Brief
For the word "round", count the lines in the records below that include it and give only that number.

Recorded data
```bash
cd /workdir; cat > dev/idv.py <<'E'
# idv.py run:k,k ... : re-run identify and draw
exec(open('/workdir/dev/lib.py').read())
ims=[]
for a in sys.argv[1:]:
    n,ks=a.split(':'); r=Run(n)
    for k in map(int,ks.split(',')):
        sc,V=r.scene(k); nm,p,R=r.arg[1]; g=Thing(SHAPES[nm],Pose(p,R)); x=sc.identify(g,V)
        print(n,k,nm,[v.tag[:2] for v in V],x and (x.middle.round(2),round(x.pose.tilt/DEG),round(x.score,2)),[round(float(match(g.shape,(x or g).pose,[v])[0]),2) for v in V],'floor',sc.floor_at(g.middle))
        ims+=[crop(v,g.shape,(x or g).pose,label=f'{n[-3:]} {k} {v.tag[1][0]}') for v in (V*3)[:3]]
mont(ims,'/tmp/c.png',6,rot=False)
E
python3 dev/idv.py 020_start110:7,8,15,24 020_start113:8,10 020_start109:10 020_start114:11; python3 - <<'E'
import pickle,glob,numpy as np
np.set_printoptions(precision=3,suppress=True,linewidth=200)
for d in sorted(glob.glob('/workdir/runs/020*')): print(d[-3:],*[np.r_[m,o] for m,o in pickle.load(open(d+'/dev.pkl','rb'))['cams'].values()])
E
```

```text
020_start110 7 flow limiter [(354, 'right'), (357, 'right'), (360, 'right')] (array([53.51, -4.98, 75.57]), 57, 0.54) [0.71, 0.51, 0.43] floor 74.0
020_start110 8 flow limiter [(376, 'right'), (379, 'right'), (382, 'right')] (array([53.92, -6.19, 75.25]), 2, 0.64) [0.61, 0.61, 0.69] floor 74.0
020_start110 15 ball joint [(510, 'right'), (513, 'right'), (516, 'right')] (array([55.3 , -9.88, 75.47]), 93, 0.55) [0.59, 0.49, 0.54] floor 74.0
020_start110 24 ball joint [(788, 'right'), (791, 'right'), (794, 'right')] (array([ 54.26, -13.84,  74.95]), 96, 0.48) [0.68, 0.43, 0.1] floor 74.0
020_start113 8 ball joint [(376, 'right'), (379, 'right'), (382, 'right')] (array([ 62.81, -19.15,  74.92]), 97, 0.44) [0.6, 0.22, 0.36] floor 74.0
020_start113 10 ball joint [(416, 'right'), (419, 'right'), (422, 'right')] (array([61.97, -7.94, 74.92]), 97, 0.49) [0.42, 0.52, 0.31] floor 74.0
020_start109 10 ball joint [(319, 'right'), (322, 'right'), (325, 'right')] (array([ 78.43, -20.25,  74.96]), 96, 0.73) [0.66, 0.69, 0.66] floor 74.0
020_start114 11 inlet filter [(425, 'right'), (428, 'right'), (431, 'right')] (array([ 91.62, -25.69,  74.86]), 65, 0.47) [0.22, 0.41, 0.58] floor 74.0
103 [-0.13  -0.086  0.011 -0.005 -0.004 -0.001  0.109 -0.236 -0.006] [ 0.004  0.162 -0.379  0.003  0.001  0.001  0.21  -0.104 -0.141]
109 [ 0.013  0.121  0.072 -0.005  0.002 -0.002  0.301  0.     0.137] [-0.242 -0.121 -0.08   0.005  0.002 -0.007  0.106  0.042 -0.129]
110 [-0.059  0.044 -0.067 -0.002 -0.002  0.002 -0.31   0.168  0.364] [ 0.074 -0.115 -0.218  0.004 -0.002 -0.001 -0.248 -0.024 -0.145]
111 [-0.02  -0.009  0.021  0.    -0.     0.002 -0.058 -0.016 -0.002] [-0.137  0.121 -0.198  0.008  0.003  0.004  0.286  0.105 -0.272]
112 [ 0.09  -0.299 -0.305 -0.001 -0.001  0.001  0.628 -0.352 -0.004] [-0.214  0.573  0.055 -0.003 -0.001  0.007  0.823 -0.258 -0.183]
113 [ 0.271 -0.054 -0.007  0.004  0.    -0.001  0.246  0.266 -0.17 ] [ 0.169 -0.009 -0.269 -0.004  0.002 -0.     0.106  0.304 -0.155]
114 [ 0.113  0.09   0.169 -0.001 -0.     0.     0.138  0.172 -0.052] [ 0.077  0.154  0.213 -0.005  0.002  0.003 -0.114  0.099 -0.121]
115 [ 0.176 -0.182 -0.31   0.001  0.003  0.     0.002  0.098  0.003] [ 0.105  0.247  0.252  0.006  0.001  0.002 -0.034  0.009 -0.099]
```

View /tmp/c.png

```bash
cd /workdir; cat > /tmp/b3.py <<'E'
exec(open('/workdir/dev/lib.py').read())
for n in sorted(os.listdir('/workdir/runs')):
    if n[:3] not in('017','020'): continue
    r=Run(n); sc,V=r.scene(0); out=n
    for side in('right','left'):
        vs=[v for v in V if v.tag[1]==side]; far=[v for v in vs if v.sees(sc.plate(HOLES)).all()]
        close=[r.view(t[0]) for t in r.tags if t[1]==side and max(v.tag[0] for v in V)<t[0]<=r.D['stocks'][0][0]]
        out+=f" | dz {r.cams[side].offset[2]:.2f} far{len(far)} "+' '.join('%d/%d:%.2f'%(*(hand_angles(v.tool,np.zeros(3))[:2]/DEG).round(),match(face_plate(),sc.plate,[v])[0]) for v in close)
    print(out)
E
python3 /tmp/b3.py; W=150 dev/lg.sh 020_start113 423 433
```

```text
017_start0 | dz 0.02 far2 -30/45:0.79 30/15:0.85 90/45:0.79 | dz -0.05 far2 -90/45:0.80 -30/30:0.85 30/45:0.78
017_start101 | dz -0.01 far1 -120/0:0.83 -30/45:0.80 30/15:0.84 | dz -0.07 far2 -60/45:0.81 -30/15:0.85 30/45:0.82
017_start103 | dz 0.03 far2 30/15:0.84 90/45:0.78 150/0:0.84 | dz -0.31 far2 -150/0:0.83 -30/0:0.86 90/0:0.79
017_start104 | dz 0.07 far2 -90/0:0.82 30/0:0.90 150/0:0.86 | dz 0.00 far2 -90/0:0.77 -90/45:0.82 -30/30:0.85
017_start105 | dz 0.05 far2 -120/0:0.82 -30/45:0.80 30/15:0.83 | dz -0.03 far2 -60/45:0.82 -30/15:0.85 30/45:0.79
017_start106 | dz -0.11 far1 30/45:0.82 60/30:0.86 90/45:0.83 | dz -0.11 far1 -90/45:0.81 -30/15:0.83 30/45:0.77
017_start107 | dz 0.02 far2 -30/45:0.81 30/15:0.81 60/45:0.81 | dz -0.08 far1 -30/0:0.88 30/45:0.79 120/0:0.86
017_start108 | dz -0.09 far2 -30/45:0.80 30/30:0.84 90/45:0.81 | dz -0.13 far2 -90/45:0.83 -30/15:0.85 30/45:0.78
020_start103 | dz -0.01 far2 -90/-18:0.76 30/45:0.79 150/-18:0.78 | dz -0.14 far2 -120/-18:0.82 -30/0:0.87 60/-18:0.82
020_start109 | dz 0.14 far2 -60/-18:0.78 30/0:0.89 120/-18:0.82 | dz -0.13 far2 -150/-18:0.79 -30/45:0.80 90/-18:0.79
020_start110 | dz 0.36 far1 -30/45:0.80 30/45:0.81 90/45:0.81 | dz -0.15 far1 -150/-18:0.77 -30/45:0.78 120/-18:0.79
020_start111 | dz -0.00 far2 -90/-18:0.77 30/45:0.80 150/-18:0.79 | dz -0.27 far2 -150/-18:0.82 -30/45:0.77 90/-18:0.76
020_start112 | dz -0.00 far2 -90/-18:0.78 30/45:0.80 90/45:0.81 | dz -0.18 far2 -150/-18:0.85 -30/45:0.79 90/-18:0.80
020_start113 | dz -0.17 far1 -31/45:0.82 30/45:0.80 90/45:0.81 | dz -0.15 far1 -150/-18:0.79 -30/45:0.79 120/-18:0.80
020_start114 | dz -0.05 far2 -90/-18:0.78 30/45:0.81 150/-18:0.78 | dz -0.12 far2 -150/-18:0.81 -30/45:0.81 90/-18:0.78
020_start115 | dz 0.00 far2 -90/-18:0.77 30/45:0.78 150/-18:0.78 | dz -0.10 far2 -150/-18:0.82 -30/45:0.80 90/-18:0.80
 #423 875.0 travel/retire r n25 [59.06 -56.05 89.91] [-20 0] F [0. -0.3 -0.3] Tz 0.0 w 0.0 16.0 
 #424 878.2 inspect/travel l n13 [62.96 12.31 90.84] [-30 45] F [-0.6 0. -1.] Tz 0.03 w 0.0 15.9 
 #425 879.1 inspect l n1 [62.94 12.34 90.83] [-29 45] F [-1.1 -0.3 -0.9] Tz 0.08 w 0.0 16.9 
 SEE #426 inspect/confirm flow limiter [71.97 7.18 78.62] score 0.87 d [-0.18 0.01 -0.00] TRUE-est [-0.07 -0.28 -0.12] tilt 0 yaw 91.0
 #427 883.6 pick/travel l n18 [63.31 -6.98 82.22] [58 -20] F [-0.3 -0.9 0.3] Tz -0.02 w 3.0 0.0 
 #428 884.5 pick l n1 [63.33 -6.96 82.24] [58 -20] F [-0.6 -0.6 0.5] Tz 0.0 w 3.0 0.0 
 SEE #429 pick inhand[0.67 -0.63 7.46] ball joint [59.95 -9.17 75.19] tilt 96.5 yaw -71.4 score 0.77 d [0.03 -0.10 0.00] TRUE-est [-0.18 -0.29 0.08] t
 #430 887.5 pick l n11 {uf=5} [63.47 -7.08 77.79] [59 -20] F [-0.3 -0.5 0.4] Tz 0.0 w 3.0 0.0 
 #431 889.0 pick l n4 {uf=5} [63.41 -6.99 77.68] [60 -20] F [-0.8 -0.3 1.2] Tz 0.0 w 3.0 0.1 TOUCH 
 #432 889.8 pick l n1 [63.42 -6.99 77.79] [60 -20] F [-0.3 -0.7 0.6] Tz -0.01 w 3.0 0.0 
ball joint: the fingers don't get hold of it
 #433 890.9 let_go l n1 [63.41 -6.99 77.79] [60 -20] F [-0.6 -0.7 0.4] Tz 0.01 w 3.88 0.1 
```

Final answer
2